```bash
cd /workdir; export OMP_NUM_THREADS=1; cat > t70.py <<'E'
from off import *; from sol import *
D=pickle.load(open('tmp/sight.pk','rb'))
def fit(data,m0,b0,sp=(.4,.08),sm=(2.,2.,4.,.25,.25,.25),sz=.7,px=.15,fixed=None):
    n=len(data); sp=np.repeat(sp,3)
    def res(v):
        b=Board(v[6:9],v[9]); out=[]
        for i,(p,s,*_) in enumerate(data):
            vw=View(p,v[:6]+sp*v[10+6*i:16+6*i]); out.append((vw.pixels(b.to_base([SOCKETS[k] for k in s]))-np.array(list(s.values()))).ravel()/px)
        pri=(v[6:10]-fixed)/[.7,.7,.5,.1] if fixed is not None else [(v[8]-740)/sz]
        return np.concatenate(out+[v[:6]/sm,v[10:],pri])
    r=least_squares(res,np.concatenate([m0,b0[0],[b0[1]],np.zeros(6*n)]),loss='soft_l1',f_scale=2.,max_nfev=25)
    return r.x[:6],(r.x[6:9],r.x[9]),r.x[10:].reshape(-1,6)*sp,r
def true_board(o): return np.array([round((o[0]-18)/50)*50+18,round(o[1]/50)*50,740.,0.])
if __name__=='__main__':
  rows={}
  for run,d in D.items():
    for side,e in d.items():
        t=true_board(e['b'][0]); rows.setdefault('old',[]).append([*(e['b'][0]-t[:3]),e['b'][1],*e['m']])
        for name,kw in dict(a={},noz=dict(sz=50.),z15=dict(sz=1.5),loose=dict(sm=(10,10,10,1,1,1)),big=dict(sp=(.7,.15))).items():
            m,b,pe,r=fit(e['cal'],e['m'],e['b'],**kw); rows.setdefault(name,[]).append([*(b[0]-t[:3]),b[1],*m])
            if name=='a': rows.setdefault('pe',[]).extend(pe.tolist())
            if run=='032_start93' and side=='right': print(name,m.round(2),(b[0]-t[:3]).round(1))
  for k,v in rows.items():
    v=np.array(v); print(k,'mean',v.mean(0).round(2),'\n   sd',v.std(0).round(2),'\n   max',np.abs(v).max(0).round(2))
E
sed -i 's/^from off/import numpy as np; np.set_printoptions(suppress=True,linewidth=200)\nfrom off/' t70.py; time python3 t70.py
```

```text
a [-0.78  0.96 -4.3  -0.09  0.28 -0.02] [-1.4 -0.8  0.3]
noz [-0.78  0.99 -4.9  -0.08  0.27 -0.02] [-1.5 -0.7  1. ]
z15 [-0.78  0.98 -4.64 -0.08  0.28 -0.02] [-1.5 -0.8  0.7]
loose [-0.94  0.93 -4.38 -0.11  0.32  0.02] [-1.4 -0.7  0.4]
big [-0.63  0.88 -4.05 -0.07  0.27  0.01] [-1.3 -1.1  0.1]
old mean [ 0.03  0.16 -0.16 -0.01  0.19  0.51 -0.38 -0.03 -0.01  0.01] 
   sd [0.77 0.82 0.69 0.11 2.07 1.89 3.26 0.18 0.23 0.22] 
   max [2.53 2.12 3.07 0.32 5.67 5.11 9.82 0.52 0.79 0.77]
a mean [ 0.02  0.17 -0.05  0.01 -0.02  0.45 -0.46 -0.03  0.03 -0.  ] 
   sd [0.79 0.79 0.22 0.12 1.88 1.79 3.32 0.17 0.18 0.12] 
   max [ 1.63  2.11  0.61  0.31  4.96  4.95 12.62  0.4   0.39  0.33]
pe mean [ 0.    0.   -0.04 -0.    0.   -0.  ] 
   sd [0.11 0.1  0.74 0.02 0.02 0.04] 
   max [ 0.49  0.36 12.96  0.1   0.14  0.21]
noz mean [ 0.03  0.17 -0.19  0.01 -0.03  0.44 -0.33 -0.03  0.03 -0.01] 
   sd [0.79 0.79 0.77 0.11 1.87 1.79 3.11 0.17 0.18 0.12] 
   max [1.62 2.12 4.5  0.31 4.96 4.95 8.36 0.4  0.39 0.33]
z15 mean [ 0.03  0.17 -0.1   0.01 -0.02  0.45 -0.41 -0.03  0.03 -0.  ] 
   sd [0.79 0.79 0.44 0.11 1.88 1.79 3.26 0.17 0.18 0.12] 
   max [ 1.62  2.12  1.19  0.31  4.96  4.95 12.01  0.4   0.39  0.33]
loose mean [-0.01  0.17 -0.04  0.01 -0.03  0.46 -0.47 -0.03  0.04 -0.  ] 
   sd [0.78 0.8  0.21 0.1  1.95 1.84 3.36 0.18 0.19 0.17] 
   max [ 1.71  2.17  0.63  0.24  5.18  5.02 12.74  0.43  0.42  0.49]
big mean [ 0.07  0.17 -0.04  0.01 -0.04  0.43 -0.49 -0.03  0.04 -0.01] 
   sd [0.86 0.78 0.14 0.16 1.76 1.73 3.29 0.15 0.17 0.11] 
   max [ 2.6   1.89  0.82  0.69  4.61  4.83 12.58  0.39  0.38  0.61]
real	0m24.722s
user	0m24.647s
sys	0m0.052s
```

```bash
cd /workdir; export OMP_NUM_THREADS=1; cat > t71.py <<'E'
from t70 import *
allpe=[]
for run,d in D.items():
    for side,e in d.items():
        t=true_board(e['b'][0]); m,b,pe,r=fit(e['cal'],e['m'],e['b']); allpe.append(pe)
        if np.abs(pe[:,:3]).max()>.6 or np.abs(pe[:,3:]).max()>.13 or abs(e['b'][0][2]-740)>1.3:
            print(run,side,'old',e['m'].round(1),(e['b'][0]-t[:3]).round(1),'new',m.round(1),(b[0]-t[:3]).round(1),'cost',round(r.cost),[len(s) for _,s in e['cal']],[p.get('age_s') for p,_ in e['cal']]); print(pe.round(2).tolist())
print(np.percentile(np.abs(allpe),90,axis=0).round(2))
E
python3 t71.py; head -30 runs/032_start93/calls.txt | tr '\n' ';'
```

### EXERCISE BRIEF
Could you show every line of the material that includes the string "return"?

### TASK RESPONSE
        return np.concatenate(out+[v[:6]/sm,v[10:],pri])
    return r.x[:6],(r.x[6:9],r.x[9]),r.x[10:].reshape(-1,6)*sp,r
def true_board(o): return np.array([round((o[0]-18)/50)*50+18,round(o[1]/50)*50,740.,0.])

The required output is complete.